Once upon a time, Explorer was a solid, aggressive small-company stock fund. Now it’s “a poster child” for the “watered-down” results that come from funds that have multiple managers, says Dan Wiener, editor of The Independent Adviser for Vanguard Investors, a newsletter. Wiener is referring to Vanguard’s penchant for divvying up the assets of a large fund among multiple subadvisers. In this case, Explorer has 14 managers who hail from seven subadvisers. Vanguard believes the different stock-picking approaches of the advisory firms will complement each other and ultimately bolster the fund’s performance.

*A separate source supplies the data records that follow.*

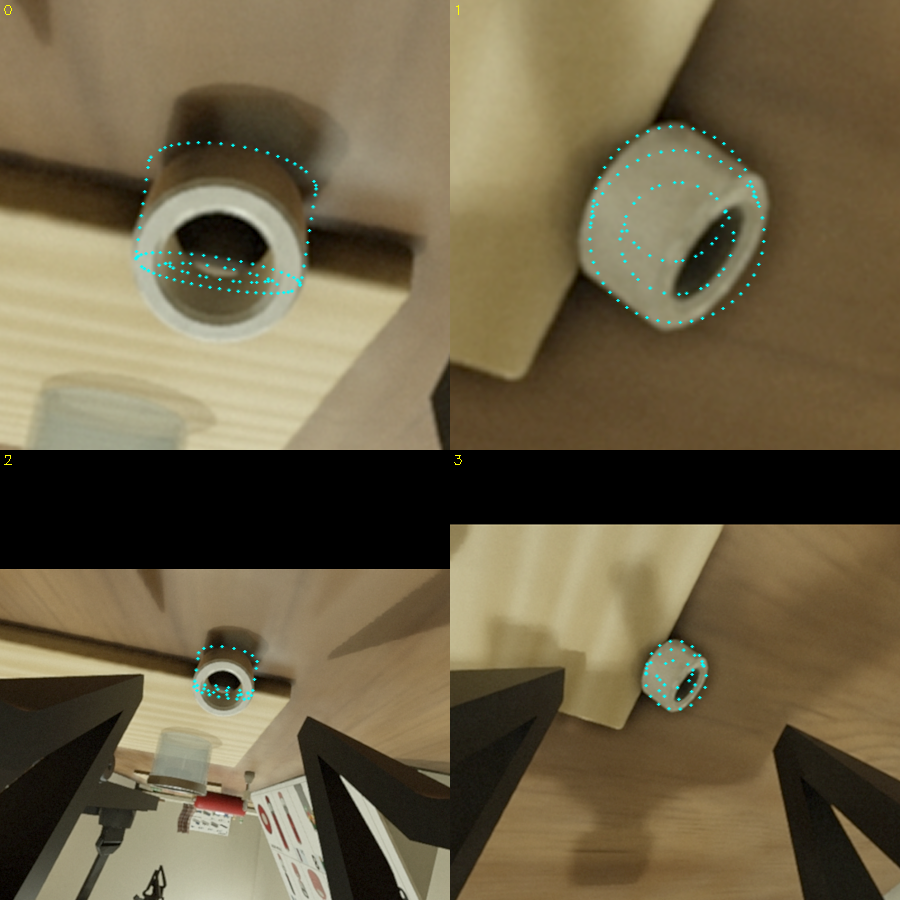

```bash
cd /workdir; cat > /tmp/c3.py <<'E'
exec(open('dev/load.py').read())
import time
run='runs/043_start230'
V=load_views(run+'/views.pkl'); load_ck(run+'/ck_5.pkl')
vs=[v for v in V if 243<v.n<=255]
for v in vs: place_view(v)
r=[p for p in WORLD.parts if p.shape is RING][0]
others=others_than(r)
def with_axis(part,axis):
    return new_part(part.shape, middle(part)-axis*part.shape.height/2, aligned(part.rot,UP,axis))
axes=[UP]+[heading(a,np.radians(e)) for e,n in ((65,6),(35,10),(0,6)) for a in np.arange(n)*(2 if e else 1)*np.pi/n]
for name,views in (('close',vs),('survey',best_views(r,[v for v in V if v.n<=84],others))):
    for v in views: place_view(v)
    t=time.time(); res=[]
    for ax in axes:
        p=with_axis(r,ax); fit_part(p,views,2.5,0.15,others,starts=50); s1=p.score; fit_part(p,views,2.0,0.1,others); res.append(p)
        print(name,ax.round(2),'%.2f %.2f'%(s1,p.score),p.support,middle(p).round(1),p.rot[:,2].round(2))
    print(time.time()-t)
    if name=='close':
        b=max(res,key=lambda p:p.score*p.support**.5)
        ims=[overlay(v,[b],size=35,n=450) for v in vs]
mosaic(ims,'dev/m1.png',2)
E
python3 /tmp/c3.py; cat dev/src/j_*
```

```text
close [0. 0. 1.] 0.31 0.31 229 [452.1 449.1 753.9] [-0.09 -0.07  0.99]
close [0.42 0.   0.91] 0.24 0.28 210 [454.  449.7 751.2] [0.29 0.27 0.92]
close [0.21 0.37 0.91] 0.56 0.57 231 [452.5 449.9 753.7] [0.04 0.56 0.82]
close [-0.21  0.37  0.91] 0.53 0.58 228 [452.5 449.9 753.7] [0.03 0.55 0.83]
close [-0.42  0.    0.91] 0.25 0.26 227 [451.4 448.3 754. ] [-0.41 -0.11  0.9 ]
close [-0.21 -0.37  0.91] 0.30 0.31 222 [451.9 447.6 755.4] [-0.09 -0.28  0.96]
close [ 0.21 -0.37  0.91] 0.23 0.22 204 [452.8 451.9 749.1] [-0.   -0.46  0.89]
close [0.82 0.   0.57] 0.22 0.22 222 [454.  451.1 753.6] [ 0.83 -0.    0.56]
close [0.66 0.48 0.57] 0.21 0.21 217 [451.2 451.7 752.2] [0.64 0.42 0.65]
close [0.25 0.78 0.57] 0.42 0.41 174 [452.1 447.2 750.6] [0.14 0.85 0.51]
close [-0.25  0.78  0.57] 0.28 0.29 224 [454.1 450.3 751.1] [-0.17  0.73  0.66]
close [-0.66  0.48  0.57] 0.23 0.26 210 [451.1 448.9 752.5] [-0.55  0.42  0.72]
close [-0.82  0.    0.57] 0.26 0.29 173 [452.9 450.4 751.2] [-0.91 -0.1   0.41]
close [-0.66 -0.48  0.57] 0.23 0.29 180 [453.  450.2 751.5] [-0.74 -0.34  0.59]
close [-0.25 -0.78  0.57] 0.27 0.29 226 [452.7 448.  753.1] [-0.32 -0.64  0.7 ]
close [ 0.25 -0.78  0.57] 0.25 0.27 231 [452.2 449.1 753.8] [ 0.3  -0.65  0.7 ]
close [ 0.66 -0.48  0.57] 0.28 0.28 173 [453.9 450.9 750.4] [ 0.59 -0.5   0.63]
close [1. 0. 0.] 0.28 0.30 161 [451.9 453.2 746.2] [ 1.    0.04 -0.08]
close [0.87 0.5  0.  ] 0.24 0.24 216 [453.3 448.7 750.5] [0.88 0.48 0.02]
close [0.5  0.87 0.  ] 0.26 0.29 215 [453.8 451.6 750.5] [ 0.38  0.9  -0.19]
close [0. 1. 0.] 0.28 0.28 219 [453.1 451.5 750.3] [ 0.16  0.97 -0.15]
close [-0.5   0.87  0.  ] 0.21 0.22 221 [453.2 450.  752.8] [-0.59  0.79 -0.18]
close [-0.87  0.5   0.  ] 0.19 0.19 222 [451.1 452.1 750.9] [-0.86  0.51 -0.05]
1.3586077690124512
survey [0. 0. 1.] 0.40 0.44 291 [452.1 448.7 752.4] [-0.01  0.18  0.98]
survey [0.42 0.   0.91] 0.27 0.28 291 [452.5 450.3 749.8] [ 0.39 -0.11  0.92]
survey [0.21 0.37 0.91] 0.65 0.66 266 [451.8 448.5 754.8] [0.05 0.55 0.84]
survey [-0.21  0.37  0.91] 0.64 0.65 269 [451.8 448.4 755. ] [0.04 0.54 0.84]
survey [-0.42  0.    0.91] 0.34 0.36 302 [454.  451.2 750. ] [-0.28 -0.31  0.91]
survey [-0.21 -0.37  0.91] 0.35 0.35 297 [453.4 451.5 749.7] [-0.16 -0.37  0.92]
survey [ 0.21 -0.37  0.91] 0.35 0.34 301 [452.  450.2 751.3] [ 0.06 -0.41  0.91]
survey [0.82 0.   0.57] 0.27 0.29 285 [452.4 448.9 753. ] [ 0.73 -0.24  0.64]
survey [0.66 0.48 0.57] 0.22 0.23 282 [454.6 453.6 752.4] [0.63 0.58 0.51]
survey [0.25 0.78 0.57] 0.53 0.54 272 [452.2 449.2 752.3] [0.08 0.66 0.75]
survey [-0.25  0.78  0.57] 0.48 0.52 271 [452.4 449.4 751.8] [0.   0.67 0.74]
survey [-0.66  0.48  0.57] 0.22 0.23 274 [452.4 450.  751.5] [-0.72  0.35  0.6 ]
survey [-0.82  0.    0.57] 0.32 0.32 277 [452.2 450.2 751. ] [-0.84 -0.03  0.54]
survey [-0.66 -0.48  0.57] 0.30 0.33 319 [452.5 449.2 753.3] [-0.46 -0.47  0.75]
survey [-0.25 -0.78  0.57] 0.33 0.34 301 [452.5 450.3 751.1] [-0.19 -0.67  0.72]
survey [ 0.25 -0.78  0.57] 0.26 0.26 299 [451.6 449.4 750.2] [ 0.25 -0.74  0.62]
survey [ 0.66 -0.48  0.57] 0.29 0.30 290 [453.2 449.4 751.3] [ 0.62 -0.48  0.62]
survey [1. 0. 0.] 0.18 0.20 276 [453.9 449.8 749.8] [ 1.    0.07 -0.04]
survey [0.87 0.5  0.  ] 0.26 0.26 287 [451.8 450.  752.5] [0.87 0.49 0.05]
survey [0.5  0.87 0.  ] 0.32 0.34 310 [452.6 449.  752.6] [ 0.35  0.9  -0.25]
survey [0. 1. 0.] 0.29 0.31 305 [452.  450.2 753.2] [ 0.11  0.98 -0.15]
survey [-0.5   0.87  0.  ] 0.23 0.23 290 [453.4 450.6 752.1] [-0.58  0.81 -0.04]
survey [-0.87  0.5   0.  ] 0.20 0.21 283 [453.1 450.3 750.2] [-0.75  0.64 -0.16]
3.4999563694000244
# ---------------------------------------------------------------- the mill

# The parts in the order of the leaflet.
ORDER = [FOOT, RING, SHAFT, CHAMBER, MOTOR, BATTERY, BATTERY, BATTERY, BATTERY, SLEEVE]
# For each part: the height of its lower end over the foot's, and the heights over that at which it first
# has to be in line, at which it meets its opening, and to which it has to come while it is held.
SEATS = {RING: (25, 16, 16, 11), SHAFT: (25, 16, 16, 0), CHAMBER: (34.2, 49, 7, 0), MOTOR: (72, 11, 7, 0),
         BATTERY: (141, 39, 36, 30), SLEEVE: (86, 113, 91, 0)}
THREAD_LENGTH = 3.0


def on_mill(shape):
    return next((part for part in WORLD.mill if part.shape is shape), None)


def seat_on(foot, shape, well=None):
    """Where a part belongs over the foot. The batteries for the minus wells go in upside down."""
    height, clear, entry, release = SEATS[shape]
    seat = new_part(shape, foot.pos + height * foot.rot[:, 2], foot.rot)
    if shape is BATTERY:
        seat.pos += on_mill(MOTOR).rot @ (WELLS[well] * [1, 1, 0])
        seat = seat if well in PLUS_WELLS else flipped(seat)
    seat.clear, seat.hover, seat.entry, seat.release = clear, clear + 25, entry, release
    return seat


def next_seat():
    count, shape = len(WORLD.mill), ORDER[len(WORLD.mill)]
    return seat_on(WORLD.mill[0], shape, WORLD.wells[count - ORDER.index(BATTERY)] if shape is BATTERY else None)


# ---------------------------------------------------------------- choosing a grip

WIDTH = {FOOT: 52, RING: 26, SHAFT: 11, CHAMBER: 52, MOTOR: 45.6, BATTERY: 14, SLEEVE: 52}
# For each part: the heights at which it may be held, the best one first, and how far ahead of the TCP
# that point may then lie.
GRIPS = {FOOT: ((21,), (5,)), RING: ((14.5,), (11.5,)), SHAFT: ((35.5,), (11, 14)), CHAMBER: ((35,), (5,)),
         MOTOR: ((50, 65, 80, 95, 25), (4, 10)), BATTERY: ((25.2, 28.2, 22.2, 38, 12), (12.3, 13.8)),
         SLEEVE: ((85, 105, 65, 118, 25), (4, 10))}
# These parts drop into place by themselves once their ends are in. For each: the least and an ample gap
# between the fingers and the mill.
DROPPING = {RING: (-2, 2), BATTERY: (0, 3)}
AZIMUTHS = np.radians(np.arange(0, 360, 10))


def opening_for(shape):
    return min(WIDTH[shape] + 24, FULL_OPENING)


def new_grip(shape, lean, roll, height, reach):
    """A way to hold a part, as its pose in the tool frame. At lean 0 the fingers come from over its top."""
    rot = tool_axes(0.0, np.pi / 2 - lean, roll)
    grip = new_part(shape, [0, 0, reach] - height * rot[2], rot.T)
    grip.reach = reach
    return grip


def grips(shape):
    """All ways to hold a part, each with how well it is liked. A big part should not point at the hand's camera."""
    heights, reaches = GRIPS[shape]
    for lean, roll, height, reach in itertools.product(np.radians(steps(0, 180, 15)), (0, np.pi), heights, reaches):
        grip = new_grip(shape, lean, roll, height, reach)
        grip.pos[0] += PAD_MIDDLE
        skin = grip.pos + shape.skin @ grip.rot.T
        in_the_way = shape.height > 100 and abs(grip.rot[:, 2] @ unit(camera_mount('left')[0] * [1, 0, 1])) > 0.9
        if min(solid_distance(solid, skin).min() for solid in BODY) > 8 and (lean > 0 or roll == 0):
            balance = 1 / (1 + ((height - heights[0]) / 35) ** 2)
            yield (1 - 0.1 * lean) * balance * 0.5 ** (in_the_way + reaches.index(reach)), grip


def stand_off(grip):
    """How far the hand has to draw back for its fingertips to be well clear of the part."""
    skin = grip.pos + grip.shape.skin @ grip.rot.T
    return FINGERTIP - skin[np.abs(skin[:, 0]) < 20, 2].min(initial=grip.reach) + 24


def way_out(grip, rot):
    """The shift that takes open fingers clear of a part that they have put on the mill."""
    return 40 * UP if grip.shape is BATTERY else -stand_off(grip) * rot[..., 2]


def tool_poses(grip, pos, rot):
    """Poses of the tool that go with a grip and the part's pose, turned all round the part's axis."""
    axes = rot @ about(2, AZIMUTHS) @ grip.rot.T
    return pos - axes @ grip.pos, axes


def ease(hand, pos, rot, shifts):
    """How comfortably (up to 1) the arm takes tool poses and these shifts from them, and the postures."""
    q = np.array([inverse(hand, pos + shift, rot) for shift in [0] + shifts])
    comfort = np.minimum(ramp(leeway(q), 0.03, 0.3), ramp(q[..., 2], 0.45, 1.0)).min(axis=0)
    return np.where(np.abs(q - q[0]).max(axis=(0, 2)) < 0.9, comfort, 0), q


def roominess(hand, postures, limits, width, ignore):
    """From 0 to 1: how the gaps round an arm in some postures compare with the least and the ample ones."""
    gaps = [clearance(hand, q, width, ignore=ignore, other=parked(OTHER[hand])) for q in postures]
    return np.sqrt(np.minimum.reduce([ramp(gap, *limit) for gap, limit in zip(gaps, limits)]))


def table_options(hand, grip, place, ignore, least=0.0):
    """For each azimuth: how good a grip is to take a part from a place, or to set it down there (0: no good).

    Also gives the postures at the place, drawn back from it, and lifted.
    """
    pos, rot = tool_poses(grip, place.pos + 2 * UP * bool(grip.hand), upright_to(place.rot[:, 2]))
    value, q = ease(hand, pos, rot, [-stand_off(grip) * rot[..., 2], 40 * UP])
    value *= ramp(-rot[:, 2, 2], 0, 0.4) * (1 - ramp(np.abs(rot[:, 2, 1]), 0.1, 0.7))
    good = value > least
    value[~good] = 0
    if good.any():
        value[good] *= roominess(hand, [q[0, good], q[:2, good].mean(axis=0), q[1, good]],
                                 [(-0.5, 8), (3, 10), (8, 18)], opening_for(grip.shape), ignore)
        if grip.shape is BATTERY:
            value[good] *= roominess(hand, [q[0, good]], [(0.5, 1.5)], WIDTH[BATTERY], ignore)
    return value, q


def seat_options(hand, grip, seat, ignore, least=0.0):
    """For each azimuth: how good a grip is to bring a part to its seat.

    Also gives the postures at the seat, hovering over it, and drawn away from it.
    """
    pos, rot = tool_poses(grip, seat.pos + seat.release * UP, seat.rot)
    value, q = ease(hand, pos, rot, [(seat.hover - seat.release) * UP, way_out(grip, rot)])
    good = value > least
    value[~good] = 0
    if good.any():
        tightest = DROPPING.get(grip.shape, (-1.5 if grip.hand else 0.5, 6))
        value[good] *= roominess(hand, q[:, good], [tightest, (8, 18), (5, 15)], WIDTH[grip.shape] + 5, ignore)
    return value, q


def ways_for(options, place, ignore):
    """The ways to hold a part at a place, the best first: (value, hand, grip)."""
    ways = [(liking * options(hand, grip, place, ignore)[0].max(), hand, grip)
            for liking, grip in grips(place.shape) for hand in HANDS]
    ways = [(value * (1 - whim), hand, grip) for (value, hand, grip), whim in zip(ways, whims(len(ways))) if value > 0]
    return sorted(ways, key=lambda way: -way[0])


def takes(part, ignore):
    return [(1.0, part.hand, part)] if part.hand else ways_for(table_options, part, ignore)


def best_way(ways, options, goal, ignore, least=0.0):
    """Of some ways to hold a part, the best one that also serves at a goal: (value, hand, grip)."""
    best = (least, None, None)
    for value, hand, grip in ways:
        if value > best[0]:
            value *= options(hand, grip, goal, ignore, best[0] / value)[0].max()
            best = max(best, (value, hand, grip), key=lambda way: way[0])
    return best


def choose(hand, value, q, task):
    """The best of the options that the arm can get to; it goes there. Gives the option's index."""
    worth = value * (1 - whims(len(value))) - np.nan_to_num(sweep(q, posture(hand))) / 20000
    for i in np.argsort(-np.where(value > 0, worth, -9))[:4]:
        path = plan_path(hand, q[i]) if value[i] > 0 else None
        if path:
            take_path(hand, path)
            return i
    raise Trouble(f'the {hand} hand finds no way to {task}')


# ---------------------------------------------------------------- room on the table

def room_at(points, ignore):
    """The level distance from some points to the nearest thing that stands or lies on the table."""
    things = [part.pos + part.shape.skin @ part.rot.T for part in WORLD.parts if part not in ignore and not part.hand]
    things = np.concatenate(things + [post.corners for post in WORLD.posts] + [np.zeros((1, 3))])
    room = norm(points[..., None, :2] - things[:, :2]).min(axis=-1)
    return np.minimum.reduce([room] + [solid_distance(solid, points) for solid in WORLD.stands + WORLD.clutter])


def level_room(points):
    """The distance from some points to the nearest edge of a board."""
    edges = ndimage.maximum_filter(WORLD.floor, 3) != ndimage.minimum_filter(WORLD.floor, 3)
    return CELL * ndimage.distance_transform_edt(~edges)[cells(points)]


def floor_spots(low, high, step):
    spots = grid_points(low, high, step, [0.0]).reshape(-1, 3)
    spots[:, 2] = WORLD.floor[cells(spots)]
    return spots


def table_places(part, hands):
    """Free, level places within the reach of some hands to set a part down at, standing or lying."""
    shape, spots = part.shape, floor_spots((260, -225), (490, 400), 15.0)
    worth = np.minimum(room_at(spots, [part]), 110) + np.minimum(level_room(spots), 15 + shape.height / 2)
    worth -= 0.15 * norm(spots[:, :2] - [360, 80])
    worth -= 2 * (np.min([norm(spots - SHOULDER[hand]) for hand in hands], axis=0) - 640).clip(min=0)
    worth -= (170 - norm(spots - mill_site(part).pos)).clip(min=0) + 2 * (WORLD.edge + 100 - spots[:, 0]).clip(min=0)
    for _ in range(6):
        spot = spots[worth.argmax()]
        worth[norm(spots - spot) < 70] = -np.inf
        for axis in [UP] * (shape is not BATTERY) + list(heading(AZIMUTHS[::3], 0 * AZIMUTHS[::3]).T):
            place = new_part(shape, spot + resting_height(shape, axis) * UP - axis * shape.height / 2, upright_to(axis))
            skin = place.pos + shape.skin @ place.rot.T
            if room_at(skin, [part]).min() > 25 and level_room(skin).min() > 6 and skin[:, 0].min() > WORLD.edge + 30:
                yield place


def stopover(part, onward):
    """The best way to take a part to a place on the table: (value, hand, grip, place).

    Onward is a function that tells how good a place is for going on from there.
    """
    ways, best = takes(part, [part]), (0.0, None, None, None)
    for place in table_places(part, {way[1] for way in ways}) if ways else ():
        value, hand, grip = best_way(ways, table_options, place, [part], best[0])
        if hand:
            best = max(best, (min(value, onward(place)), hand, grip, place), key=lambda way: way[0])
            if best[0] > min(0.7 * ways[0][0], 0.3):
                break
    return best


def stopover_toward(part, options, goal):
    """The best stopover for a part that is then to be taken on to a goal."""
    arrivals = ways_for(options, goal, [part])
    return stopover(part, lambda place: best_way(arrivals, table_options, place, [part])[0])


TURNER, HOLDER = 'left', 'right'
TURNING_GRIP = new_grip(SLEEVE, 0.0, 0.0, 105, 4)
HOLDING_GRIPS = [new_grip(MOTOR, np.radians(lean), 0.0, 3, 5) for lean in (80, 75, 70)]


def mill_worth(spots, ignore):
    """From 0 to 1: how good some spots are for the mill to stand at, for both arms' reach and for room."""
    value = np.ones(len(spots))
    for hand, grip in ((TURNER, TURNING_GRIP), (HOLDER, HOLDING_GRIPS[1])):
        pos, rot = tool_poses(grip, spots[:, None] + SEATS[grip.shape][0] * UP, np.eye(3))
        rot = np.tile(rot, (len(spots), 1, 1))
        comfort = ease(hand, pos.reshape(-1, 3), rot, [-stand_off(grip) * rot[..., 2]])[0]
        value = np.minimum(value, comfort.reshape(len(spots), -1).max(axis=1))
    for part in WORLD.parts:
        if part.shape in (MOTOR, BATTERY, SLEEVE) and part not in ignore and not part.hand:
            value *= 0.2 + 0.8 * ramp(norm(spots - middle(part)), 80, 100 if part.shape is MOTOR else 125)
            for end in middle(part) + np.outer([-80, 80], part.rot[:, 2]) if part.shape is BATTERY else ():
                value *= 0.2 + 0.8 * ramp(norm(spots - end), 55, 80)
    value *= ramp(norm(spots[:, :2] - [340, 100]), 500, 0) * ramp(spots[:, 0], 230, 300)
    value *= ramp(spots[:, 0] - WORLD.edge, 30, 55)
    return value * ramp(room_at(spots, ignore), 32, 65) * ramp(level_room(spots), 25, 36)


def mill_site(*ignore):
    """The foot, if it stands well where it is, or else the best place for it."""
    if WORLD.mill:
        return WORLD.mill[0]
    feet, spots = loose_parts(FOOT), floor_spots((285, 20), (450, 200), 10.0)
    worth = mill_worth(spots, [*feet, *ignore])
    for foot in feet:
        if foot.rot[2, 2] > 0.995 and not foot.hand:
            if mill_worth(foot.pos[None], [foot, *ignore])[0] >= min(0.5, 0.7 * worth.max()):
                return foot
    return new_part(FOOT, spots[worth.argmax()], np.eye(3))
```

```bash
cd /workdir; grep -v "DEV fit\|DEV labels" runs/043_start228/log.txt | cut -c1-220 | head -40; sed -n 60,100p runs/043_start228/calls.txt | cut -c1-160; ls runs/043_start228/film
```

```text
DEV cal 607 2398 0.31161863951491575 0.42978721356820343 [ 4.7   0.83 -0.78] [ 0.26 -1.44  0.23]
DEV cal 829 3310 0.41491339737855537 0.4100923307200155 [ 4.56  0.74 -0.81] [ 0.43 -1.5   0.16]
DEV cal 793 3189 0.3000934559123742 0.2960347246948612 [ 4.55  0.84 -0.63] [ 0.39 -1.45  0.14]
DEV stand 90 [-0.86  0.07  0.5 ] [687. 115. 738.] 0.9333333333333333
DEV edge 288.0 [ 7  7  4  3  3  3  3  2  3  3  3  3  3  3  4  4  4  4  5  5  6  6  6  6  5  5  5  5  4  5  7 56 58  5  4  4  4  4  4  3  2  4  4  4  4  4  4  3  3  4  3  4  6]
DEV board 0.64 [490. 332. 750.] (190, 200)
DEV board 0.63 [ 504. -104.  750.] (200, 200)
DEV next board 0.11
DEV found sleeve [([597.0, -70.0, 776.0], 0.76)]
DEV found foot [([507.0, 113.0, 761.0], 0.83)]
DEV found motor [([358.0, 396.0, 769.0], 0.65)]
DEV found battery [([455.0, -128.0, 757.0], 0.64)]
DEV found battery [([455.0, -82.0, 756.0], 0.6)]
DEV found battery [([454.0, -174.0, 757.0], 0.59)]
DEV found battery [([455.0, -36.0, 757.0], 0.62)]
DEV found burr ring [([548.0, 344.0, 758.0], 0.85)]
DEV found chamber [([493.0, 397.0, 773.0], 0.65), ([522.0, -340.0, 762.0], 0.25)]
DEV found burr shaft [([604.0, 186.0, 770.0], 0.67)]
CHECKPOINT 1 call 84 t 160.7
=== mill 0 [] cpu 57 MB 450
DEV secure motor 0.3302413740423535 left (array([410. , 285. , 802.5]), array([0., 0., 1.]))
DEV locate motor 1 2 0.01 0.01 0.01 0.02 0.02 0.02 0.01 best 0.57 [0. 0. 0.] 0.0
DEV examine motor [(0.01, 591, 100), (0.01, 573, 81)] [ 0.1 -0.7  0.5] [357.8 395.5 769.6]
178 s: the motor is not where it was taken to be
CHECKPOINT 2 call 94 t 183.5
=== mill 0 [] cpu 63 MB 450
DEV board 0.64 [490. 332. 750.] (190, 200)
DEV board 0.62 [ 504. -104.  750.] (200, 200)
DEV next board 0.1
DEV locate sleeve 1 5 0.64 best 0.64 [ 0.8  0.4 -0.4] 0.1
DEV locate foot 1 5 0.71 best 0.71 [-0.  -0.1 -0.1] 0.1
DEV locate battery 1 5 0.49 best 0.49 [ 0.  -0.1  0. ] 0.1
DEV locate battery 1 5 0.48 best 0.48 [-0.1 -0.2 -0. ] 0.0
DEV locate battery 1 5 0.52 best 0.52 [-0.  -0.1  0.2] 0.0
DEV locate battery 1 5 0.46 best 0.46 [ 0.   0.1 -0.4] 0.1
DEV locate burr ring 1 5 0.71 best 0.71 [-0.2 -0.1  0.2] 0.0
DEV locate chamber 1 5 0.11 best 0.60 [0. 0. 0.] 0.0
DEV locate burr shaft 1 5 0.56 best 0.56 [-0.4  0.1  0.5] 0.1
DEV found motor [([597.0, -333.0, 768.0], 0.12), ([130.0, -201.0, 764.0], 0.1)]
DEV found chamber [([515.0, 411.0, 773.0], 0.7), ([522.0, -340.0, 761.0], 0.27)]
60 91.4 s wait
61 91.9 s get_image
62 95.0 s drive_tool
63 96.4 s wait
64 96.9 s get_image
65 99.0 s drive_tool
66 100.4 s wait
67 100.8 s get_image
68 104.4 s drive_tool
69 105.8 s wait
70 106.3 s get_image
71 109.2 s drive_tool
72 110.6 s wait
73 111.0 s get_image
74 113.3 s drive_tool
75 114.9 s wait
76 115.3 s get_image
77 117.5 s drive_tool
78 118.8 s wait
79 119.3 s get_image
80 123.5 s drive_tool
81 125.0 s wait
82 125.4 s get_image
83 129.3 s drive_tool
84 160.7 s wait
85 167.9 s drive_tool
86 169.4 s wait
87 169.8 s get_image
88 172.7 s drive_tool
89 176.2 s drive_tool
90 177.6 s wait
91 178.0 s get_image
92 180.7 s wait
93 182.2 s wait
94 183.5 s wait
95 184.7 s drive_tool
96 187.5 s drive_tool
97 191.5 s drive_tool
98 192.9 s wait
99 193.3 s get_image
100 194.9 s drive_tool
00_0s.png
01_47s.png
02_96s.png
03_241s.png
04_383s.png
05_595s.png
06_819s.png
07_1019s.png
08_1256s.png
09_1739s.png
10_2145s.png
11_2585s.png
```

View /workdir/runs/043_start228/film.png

But Explorer’s results have been subpar. In eight of the past 11 calendar years (including so far in 2016), the fund has trailed its chosen benchmark, the Russell 2500 Growth index (which tracks stocks of 2,500 fast-growing small companies). On a trailing basis, it falls behind, too. Over the past 10 years through October 11, Explorer lagged its bogey by an average of 1.2 percentage point per year.
Explorer’s multi-manager setup has other problems. For one thing, Vanguard doesn’t publish each firm’s results separately. Moreover, subadvisers have taken control over a portion of the fund’s assets at different times (one firm, Wellington Management, came on as early as 1994; the latest additions, in 2014). Since they all started working as a group in June 2014, the fund has returned 3.9% annualized, trailing the Russell 2500 Growth index by an average of 1.4 percentage points per year.
A better bet, if it is available in your plan, is Vanguard Small Capitalization Index (NAESX). It has outpaced Explorer in seven of the past 11 calendar years (including so far in 2016). As its name indicates, the fund simply seeks to mimic an index—in this case, the CRSP US Small Cap index (CSRP stands for Center for Research in Security Prices).